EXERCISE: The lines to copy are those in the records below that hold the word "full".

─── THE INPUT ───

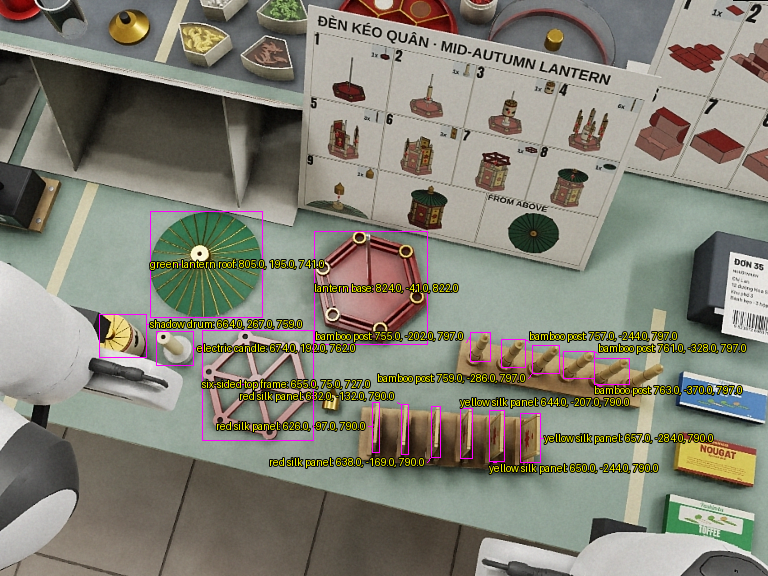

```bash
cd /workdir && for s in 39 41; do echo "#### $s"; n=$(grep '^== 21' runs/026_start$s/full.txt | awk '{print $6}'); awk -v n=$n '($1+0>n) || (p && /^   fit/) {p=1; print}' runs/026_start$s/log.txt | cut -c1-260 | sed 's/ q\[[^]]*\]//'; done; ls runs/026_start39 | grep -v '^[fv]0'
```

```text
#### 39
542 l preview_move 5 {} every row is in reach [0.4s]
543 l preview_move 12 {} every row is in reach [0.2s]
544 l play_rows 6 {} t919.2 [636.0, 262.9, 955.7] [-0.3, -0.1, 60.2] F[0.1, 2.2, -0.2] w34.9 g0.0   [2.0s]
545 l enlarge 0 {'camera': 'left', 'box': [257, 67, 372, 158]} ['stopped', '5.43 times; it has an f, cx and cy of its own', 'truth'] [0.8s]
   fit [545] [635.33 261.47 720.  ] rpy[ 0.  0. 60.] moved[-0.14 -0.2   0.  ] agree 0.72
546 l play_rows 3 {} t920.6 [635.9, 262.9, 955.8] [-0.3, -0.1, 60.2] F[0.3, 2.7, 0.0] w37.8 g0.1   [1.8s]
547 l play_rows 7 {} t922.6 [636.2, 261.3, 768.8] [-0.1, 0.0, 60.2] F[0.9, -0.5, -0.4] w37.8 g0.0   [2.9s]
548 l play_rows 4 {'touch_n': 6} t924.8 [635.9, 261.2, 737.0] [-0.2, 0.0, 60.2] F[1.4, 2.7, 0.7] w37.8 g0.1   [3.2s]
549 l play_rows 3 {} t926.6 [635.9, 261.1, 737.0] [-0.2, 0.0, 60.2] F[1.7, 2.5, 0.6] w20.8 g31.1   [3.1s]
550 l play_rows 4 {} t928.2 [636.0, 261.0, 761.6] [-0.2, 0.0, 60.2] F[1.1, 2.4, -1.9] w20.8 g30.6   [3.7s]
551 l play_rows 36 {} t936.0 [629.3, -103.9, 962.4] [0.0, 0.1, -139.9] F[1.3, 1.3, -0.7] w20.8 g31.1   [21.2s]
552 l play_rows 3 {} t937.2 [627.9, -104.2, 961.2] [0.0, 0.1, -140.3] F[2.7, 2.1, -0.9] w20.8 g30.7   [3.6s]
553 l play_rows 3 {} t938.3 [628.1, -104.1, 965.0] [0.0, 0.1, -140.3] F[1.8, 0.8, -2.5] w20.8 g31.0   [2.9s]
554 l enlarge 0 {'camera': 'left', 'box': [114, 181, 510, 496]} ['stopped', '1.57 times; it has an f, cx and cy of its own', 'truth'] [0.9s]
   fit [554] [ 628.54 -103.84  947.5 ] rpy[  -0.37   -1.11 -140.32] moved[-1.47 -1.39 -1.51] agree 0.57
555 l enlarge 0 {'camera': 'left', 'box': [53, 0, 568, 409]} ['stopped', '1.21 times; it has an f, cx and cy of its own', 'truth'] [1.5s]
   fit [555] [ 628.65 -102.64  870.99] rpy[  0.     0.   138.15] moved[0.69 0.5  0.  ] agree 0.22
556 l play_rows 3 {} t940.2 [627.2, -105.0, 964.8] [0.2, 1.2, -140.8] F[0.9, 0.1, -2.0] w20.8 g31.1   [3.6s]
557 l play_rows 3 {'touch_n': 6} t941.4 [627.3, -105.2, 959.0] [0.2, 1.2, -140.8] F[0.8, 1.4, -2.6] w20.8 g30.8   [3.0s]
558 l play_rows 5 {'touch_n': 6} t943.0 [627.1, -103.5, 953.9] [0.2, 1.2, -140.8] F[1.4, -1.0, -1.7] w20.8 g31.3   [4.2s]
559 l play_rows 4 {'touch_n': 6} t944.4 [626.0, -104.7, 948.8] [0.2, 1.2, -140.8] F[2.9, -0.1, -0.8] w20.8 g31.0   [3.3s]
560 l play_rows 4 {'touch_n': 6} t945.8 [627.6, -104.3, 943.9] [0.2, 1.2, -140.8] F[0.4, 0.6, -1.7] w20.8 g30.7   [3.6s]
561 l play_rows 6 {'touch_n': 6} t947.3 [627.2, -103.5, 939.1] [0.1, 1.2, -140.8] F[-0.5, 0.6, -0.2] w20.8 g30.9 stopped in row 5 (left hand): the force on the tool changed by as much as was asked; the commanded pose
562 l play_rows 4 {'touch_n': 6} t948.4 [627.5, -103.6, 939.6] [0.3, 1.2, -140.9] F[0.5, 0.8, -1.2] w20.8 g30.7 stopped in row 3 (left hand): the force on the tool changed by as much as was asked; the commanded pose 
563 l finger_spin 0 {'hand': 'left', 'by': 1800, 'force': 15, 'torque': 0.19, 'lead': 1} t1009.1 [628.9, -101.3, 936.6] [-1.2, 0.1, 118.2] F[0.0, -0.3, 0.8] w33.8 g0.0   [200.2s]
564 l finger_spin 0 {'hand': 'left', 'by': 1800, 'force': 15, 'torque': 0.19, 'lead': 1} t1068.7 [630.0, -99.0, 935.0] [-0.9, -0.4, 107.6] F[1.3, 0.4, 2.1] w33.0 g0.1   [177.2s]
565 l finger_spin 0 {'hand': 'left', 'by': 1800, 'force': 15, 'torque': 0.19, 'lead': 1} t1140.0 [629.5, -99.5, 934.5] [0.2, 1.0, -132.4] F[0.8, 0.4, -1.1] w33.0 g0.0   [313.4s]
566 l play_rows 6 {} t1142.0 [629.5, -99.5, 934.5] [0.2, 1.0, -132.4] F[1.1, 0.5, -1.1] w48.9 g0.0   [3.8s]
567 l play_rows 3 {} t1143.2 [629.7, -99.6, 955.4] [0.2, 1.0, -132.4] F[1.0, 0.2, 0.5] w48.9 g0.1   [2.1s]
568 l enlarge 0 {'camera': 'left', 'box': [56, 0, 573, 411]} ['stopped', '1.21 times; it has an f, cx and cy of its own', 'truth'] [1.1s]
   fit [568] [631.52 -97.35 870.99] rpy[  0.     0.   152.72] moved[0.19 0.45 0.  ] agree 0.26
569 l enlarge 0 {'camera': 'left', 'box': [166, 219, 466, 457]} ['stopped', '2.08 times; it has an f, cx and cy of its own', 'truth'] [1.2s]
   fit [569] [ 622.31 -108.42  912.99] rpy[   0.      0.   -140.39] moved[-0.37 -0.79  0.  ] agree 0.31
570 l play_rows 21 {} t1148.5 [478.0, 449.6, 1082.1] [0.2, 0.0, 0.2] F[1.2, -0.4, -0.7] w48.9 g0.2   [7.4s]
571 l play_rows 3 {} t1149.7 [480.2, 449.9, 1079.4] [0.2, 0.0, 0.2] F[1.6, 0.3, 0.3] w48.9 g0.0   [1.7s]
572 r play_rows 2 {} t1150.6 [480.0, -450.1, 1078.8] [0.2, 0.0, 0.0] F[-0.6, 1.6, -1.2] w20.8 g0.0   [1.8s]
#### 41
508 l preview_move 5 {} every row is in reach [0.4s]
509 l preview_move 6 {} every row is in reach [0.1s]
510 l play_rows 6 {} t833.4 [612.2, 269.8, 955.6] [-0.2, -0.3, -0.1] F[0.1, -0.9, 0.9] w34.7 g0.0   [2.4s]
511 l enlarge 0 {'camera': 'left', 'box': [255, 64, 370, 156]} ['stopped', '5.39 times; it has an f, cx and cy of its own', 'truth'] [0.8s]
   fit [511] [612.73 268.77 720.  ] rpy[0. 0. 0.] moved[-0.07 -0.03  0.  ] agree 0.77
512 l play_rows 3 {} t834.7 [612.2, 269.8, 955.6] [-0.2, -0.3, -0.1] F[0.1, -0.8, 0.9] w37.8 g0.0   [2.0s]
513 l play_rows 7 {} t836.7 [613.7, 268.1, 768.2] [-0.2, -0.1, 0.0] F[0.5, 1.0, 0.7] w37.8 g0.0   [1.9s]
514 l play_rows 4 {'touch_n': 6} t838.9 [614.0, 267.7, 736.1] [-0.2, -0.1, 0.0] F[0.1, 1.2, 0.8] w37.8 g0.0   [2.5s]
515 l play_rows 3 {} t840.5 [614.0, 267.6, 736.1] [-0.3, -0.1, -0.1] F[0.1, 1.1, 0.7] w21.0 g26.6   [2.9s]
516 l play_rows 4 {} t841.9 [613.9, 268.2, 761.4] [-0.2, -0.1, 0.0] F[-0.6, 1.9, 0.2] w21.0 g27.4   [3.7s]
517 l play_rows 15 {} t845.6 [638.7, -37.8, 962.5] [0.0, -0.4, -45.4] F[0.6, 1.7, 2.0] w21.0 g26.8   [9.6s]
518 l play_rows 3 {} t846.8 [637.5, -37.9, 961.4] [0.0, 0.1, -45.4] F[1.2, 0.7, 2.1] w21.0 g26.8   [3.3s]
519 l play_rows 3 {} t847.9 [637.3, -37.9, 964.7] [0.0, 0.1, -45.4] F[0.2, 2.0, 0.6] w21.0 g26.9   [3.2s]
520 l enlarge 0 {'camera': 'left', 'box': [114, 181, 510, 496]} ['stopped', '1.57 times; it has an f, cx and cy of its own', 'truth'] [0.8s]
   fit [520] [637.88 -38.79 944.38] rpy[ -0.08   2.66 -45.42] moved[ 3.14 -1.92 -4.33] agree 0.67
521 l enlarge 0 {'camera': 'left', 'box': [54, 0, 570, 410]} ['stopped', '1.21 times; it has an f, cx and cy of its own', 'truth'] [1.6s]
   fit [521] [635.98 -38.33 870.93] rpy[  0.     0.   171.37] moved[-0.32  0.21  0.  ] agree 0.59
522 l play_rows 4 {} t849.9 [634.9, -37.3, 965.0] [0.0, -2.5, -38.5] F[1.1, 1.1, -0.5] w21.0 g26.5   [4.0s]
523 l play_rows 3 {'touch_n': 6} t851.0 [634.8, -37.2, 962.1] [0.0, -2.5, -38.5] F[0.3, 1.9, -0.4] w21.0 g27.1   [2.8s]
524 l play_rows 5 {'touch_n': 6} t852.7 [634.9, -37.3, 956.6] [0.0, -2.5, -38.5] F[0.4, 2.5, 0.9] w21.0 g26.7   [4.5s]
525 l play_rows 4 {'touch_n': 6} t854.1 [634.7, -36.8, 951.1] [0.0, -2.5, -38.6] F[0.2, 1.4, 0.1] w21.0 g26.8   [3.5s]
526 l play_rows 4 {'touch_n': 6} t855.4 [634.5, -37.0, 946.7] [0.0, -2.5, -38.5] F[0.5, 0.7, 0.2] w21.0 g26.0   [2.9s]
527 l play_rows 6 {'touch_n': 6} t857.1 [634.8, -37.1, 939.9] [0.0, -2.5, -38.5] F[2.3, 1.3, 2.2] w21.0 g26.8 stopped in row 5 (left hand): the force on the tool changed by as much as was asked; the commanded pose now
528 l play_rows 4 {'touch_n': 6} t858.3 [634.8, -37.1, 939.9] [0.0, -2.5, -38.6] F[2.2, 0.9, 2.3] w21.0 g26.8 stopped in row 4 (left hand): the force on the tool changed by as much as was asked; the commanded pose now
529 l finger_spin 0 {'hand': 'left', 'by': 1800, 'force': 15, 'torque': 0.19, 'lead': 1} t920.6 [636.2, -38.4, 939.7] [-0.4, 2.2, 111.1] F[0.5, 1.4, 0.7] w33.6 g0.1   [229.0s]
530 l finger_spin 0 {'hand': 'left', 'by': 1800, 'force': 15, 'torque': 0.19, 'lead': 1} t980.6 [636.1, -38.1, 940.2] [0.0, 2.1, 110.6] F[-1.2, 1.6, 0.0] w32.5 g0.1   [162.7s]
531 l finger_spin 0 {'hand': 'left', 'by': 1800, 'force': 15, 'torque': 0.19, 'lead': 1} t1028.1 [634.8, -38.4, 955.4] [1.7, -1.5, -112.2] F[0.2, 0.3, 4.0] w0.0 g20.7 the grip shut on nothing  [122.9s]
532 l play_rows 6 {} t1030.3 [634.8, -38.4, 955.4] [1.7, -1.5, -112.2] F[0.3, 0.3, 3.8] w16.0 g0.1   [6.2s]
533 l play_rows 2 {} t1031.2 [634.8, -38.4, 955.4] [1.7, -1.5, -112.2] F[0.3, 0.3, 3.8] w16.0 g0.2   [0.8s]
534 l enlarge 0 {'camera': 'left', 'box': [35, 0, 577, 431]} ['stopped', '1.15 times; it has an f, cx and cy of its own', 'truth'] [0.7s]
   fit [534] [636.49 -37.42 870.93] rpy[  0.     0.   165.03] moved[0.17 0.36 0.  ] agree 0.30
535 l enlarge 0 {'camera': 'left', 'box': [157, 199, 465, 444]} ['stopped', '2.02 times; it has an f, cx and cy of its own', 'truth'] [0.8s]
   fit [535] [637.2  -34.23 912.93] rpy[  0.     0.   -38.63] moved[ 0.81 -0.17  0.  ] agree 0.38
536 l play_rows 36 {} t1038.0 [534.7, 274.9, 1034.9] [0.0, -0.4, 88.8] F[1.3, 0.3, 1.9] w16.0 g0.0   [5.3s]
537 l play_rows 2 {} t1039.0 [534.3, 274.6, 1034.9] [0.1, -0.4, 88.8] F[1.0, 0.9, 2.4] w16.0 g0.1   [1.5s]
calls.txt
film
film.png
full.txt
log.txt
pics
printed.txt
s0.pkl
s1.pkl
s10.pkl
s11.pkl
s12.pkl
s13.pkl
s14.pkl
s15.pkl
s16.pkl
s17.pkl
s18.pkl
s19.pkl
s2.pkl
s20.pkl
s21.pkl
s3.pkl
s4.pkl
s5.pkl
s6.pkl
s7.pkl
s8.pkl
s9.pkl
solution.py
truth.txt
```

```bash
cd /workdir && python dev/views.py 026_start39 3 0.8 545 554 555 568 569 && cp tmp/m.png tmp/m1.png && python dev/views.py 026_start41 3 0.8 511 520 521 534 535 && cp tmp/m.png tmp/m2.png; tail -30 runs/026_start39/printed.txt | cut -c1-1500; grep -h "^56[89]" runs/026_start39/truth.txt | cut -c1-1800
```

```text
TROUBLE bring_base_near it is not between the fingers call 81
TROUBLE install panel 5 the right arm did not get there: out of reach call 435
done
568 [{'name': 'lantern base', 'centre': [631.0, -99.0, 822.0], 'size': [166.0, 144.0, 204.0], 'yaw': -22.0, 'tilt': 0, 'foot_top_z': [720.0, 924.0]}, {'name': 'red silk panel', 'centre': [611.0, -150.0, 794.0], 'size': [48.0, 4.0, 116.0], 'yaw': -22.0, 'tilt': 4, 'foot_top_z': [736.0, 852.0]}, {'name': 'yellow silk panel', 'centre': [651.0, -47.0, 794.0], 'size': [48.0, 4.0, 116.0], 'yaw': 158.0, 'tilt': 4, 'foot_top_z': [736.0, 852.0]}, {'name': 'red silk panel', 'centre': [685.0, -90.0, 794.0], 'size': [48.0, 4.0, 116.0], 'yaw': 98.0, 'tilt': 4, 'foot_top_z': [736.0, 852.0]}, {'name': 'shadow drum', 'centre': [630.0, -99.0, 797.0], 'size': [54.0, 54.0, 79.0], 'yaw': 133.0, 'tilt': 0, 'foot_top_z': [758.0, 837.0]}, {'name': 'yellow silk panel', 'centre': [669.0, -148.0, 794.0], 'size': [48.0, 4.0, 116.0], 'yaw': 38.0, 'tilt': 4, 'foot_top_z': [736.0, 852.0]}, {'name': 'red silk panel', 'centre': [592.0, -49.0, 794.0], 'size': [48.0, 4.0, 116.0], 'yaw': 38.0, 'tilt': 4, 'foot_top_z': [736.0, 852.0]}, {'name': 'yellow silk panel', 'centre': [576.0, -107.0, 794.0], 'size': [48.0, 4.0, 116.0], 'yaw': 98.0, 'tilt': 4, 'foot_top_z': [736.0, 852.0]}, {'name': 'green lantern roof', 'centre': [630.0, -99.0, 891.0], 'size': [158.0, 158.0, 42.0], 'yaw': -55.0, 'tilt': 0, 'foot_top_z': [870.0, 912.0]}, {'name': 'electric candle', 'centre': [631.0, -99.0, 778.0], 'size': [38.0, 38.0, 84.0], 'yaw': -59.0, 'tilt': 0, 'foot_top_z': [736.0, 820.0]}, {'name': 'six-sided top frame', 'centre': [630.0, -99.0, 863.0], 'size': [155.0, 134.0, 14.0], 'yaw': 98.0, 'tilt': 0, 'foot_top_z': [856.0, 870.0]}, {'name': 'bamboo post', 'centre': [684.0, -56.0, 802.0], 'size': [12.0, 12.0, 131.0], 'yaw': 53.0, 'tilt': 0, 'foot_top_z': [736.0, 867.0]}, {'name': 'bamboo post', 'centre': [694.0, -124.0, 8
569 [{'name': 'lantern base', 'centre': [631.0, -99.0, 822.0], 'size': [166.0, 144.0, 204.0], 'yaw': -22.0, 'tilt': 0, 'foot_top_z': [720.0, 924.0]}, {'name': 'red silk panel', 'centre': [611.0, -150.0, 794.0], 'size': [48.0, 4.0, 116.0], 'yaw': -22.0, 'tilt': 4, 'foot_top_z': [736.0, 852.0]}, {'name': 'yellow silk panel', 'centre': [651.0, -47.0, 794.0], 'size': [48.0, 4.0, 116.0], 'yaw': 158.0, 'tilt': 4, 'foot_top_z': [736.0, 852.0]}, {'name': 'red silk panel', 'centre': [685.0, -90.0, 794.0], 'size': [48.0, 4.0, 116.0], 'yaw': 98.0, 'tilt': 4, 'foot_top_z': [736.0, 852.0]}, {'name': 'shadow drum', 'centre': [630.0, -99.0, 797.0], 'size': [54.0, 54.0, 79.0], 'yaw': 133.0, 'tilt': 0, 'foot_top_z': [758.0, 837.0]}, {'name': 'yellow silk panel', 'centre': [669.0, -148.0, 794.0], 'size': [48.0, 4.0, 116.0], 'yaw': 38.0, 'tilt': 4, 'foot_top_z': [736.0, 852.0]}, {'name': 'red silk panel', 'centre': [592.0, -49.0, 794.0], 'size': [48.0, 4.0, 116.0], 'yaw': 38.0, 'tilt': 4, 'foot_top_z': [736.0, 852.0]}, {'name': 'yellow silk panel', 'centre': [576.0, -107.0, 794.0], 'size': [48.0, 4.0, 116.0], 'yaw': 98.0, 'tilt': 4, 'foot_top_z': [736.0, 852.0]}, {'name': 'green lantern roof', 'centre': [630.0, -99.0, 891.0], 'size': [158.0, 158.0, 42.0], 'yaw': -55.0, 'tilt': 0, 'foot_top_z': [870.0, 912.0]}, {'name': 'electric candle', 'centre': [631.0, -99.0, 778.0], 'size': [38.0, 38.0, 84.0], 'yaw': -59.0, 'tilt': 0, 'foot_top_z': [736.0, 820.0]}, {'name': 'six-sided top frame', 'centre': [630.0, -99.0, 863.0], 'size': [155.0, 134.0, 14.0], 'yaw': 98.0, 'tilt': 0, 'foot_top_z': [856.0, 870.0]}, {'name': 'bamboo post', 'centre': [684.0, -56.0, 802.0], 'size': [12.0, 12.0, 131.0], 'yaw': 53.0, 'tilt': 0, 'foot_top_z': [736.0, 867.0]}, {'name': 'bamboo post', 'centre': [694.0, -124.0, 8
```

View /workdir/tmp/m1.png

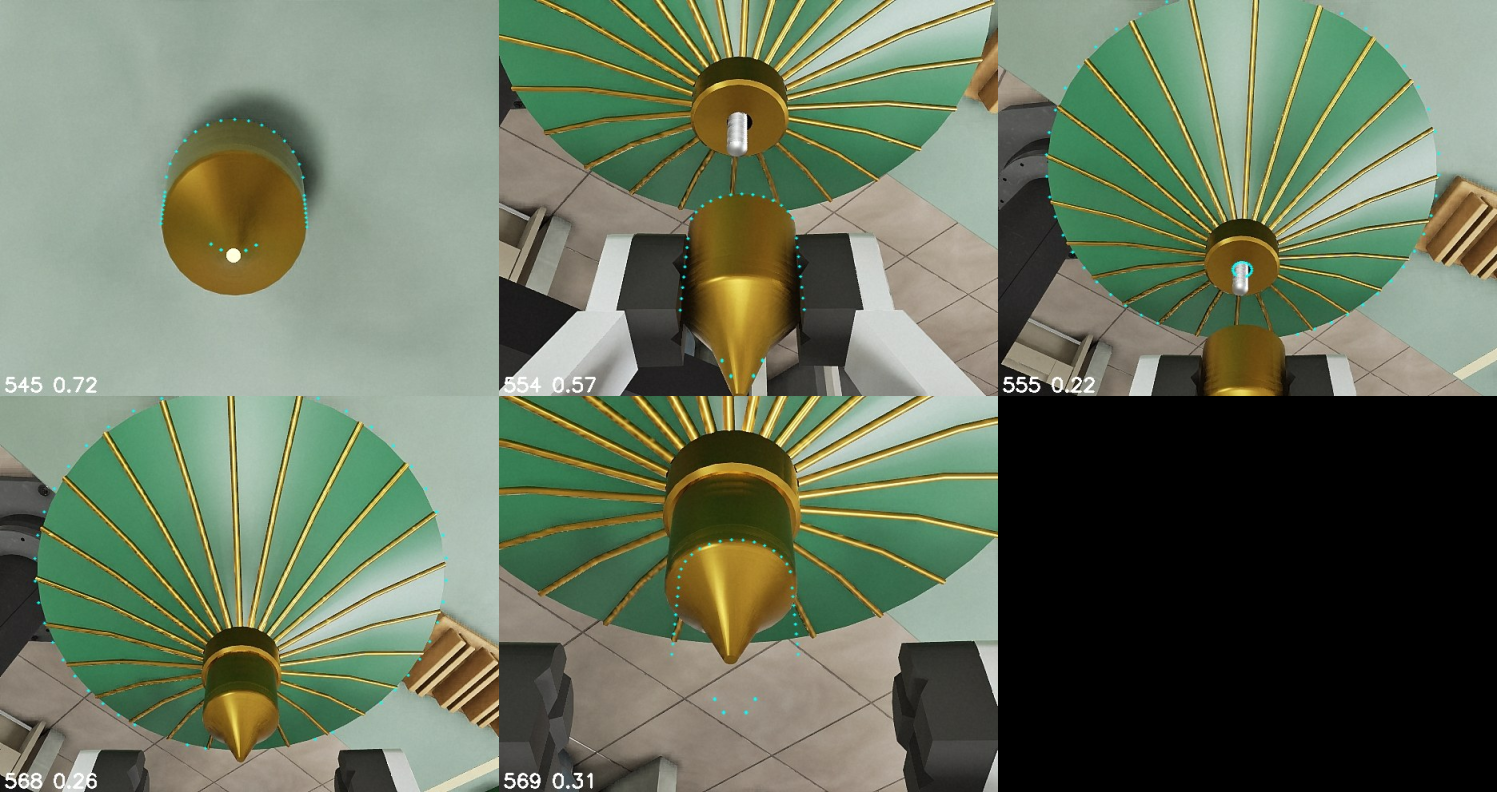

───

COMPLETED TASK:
cd /workdir && for s in 39 41; do echo "#### $s"; n=$(grep '^== 21' runs/026_start$s/full.txt | awk '{print $6}'); awk -v n=$n '($1+0>n) || (p && /^   fit/) {p=1; print}' runs/026_start$s/log.txt | cut -c1-260 | sed 's/ q\[[^]]*\]//'; done; ls runs/026_start39 | grep -v '^[fv]0'
full.txt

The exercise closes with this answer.